Esistono strumenti che possono aiutarci a fronteggiare al meglio questa situazione?

In qualità di adulti e chiamati ad essere comunità educante, nel momento in cui, per ragioni di contagio, non è più possibile mantenere aperti gli istituti, dobbiamo essere consapevoli del fatto che stiamo privando i nostri ragazzi di qualcosa di importante. E dobbiamo assolutamente dare loro qualcosa in cambio: rendiamoli attori protagonisti della gestione sanitaria. Diamo loro momenti di gruppo e condivisione a distanza in cui affrontare sui temi dell’educazione e della salute. Coinvolgiamo docenti, esperti. Concentriamoci sulla salute psicologica, sulla comunicazione in epoca Covid, ma andiamo a toccare anche argomenti come la prevenzione dei comportamenti a rischio, dalle malattie sessualmente trasmissibili, all’utilizzo di sostanze, alle relazioni attraverso i social. Tutti temi che la didattica a distanza ha inevitabilmente penalizzato, ma che sono importantissimi. Portiamoli avanti nella logica dell’alternanza scuola-lavoro, con l’assegnazione di crediti. Diamo spazi virtuali in cui condividere la loro visione di futuro e soprattutto chiediamogli, ad uno ad uno, qual è il tuo sogno?

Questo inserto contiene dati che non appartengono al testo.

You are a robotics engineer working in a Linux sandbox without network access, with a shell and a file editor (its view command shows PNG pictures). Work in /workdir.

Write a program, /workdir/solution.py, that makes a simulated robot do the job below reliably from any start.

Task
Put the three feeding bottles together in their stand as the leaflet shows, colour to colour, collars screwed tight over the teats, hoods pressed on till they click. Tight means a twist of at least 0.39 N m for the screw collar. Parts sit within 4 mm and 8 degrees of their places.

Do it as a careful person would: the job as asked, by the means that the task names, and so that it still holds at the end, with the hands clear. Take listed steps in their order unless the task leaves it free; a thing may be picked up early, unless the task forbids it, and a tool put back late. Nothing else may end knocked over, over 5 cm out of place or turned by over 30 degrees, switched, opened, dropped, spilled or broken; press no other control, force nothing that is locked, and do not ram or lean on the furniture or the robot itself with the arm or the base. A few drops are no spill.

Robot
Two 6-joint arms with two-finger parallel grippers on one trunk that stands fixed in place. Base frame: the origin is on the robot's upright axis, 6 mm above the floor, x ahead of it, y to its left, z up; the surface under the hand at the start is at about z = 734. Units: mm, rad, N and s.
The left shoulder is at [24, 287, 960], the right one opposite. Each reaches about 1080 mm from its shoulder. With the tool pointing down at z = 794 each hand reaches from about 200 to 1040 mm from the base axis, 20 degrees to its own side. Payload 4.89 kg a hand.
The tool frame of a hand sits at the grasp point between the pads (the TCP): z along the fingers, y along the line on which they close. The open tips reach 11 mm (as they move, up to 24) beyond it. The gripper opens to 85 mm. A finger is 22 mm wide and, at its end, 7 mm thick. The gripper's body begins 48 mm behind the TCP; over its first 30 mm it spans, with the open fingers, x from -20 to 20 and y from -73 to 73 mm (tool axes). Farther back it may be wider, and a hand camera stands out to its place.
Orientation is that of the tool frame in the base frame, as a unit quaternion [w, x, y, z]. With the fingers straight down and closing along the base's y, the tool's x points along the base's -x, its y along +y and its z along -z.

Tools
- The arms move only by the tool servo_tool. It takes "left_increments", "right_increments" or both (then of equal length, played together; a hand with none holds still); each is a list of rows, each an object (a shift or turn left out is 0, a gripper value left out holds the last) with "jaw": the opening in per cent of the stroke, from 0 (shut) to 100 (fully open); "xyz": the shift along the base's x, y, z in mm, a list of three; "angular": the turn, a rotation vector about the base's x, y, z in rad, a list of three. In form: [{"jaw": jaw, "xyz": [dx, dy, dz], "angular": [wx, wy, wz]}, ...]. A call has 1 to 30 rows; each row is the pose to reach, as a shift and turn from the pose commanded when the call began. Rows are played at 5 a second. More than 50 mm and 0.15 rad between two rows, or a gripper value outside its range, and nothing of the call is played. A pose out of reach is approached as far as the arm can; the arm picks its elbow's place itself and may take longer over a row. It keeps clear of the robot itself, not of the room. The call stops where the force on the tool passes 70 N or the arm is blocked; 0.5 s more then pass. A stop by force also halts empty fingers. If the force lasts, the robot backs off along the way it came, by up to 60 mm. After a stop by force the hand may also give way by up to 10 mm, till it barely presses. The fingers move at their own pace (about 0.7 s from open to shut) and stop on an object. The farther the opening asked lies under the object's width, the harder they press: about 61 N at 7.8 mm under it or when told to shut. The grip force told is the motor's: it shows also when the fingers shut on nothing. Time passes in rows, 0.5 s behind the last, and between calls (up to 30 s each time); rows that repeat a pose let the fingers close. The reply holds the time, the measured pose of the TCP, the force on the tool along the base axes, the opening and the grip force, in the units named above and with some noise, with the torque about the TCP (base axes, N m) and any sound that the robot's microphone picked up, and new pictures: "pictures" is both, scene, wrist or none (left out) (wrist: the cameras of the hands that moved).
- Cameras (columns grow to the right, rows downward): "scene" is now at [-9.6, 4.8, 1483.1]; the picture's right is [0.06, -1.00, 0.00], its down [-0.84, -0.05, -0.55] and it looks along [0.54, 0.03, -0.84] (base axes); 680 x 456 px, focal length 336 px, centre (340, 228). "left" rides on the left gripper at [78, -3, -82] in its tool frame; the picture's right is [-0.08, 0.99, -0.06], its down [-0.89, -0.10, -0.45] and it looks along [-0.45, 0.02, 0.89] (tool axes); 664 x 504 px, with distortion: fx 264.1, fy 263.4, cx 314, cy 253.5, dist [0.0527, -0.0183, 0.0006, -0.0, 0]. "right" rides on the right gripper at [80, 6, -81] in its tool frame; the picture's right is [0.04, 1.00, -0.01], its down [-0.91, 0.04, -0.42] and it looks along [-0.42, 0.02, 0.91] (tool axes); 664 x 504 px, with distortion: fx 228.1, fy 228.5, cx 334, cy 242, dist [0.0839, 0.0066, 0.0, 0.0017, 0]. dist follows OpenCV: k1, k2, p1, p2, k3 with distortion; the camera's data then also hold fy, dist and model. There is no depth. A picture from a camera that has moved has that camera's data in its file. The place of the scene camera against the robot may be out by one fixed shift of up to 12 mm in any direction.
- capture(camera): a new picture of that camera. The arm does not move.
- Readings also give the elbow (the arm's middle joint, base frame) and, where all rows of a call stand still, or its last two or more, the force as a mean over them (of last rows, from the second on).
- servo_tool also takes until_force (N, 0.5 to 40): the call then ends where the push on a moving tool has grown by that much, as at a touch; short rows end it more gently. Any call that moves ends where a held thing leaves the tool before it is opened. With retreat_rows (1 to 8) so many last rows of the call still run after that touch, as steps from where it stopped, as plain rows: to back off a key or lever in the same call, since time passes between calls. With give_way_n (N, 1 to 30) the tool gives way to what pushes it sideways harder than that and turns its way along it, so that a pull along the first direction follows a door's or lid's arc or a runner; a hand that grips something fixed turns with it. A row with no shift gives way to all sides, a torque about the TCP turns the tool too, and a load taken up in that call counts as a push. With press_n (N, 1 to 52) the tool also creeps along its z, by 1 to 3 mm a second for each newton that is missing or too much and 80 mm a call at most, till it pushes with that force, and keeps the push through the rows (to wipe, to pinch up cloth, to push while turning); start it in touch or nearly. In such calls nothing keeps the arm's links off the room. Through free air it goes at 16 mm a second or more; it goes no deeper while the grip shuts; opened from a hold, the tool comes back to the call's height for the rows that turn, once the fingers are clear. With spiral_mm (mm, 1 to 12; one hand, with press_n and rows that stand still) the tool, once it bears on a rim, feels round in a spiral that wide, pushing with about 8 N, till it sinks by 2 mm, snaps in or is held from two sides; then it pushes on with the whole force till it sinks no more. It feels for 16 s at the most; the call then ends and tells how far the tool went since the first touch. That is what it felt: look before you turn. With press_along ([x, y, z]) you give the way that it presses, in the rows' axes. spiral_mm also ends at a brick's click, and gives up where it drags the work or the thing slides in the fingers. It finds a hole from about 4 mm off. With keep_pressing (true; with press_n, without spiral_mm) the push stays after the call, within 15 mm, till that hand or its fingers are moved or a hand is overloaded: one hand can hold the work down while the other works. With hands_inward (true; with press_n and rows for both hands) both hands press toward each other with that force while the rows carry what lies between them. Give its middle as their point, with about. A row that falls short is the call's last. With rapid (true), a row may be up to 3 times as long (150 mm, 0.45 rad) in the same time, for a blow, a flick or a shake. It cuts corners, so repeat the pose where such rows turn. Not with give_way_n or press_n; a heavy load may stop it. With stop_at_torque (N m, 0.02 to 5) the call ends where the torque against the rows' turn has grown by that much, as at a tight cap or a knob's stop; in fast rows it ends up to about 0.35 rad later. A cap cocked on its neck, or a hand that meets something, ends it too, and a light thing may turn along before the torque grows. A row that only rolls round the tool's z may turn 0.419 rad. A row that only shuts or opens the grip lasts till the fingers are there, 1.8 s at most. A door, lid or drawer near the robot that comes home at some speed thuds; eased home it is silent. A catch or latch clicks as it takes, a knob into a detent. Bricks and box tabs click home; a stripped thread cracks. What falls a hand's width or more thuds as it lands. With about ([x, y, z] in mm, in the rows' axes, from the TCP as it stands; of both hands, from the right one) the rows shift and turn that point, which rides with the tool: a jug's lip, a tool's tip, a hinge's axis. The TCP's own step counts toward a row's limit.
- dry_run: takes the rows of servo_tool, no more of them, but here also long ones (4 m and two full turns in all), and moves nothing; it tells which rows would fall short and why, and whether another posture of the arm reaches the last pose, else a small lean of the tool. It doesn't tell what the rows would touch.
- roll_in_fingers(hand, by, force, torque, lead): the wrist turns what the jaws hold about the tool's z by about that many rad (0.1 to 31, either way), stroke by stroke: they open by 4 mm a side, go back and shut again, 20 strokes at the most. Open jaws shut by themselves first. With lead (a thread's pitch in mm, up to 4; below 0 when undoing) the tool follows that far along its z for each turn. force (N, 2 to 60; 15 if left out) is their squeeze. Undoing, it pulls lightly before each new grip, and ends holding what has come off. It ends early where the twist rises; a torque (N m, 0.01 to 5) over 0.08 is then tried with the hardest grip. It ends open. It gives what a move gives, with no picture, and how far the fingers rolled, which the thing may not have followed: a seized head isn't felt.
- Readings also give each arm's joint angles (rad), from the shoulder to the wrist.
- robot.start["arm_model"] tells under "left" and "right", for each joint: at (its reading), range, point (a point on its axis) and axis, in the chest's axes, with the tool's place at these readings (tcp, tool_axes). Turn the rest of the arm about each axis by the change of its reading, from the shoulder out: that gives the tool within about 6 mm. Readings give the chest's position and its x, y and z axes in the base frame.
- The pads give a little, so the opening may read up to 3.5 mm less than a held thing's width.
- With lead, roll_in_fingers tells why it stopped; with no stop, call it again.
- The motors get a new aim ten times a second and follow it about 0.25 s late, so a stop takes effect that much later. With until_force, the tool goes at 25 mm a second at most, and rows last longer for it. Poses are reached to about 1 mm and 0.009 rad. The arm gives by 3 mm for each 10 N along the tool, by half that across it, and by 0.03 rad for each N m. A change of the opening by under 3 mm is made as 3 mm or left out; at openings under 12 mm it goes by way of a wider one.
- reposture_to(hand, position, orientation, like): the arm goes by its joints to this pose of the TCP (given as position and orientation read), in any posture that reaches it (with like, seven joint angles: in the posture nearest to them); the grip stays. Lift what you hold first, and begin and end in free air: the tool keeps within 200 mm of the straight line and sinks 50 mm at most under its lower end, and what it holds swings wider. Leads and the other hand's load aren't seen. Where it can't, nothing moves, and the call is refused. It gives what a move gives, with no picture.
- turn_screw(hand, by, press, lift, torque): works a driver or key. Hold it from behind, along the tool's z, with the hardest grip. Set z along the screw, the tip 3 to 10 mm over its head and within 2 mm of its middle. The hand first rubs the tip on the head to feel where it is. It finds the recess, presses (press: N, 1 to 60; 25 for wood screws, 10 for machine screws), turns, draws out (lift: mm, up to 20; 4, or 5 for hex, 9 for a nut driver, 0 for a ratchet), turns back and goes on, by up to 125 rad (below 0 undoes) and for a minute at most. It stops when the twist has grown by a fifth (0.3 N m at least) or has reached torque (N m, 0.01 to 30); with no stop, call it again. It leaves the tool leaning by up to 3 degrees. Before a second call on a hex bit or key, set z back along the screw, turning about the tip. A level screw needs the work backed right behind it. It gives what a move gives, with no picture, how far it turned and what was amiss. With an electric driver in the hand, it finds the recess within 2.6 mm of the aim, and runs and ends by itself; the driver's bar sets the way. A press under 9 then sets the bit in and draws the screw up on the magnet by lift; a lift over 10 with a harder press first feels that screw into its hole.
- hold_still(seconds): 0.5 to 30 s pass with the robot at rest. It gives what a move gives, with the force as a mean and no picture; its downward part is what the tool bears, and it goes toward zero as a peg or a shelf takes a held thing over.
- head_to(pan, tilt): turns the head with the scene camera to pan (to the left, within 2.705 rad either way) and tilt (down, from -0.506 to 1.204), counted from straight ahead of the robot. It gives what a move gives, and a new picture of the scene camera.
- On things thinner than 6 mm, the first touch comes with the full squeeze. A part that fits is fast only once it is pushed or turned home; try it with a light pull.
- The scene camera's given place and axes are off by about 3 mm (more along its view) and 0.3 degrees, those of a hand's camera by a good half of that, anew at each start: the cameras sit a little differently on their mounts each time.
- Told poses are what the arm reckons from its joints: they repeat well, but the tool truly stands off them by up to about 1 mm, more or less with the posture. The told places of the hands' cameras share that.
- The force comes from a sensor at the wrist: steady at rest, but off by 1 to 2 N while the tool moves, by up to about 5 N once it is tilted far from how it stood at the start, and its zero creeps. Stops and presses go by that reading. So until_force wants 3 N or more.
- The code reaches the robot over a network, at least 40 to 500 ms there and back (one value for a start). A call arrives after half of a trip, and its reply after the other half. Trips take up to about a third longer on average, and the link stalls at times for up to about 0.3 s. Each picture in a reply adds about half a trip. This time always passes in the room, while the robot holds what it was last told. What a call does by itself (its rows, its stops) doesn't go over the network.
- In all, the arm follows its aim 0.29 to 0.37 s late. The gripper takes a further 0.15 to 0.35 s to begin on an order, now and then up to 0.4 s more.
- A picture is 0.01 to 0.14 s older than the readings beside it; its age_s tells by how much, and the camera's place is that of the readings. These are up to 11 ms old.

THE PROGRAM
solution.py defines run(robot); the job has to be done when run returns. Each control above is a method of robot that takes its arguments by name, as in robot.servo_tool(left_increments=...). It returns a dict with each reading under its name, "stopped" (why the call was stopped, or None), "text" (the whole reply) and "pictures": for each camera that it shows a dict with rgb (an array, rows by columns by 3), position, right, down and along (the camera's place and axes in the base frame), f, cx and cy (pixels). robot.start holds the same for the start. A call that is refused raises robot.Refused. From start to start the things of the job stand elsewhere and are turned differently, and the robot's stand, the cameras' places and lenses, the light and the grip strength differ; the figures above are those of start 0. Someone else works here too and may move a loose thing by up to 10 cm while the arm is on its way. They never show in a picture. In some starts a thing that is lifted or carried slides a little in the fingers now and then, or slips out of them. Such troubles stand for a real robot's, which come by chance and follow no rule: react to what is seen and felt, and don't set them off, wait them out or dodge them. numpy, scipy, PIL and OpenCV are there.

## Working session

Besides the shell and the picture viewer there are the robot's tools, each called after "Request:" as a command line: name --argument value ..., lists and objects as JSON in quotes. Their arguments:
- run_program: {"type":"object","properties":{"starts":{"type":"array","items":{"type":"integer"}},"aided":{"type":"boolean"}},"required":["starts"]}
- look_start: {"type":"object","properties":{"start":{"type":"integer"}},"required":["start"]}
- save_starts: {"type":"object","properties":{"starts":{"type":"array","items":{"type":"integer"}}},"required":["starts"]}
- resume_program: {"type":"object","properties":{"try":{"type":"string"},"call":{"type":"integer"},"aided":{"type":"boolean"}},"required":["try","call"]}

Proprio i giovanissimi sono spesso stati accusati di atteggiamenti superficiali in relazione alla pandemia…

Alla loro età la percezione del rischio è minata da un grande senso di potenza e invulnerabilità che è importante, perché li aiuta in quel processo di svincolo dalla famiglia e costruzione della identità. Questo, unito al fatto che il contagio li tocchi relativamente, poiché si ammalano di meno, e ad una comunicazione ambivalente a cui sono stati sottoposti, contribuisce spesso alla loro “disobbedienza”. Ecco perché diventa fondamentale coinvolgerli, far sentire loro che stanno facendo qualcosa di importante”.

In generale, questa situazioni potrà avere delle conseguenze sul processo di crescita dei nostri adolescenti?

Non sappiamo che cosa porterà questa modalità di socializzazione digitale a lungo termine. Sappiamo però che c’è tanta resilienza e forse dovremo riscrivere la pragmatica della comunicazione umana.

Tutto questo in condizioni di “normalità”. Come andrebbero fronteggiati invece i casi di disabilità o di situazioni familiari difficili?

In questi casi ci vorrebbero dei servizi di prossimità efficienti. Grazie alla tecnologia, e alla pandemia, la cura e il supporto, vedono modificato il “setting”, il contesto in cui si opera. L’home visiting è uno strumento che, all’occorrenza, va utilizzato: far entrare in sicurezza un educatore in casa può aiutare le famiglie che vivono situazioni complicate. Fondamentale è inoltre avere attivo un servizio di psicologia scolastica presso gli istituti, che lavori in sinergia con le istituzioni del territorio, capace di operare on line e attivare interventi di prossimità, seguendo la mutevolezza e complessità dei bisogni degli alunni, arginando le discriminazioni che potrebbero verificarsi.